Long fasts are very good for my body. I need to learn how to give myself the things I know that are good for my body without fighting; this is a struggle for most of us. We have the knowledge that certain things are really good for us, but we don’t do them. Day after day, month after month, year after year, we simply don’t do them. Perhaps by not doing them we’re protesting, or being lazy, or being fearful.

It could be even more complicated than that. We might have very deep-seated connections with the suffering of our parents. When that is the case, it makes it difficult for us to feel happy about moving on and not experiencing the same unpleasantness. Suffering sometimes gives us a sense of a connection to the source of suffering. And we need connection with our parents, even if our relationship with them was not perfect. So we hold on to their ideas and their behavior patterns. Such things are reminders of those periods in our life. And for a season those things served us, and perhaps served us well, to some degree.

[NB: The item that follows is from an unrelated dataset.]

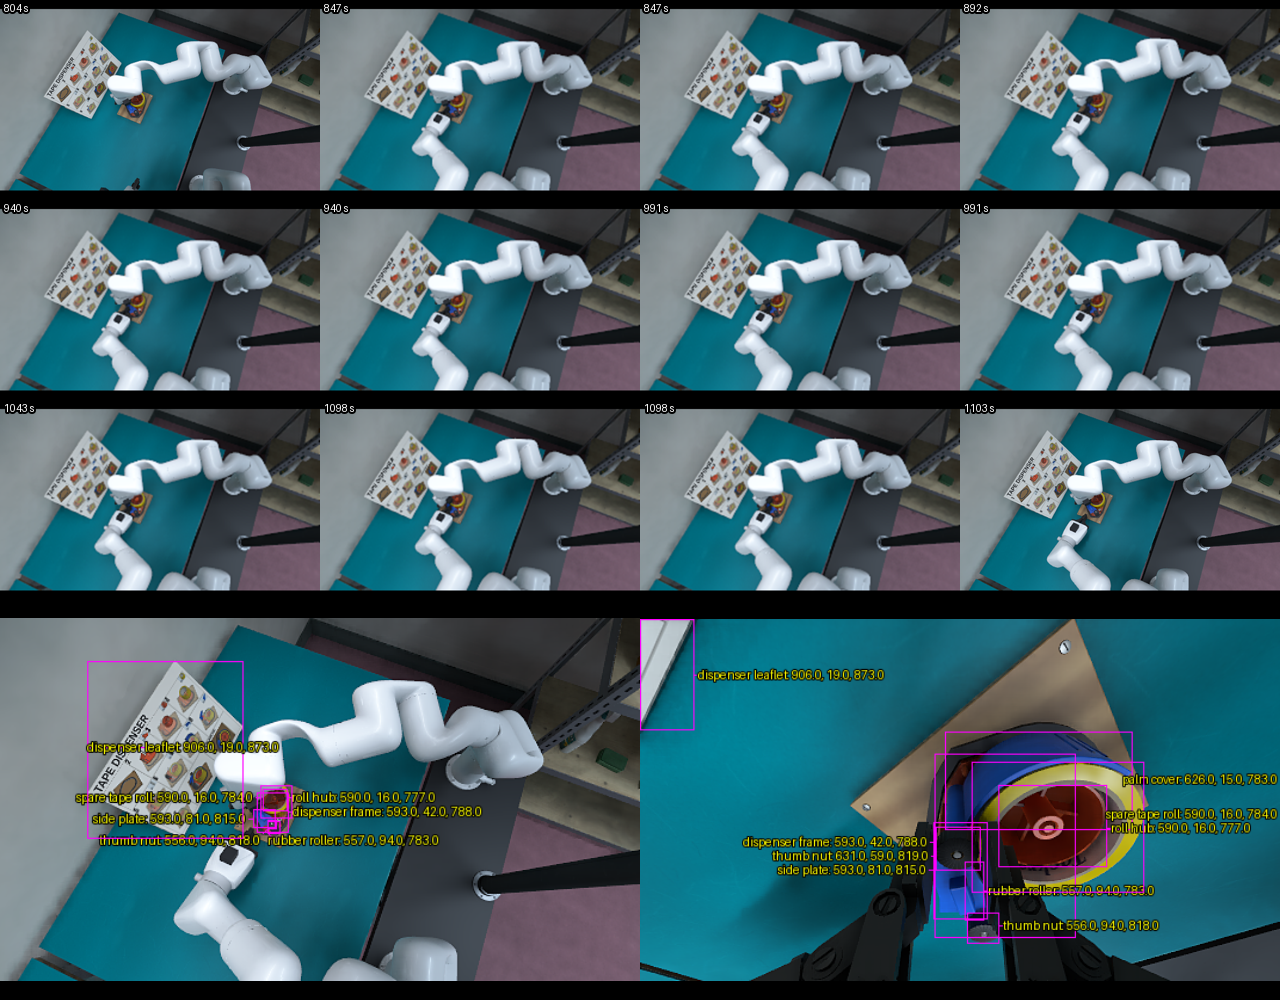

But then as we get older and we learn more in our experiences, things really can unwind in a positive way. We start to see the ways in which those things don’t serve us anymore. We start to see that we do not need to carry certain burdens anymore.

Some of the problems that I have belong to my mother and father. I carried them as an attempt at trying to help them. But I couldn’t help them—I was powerless. I was powerless as a boy, so I must let go of the feelings associated with those experiences. Because holding on to those experiences doesn’t help me. I can begin to let go by talking about those experiences with appropriate people.

How happy I can become is proportionate to how deeply I can go into my childhood wounds and heal them. I need to teach myself things such as self-respect, which I didn’t learn appropriately in my own home. By looking at those experiences and healing those wounds to the best of my ability, I can build my self-esteem and get on a path to true happiness and fulfillment.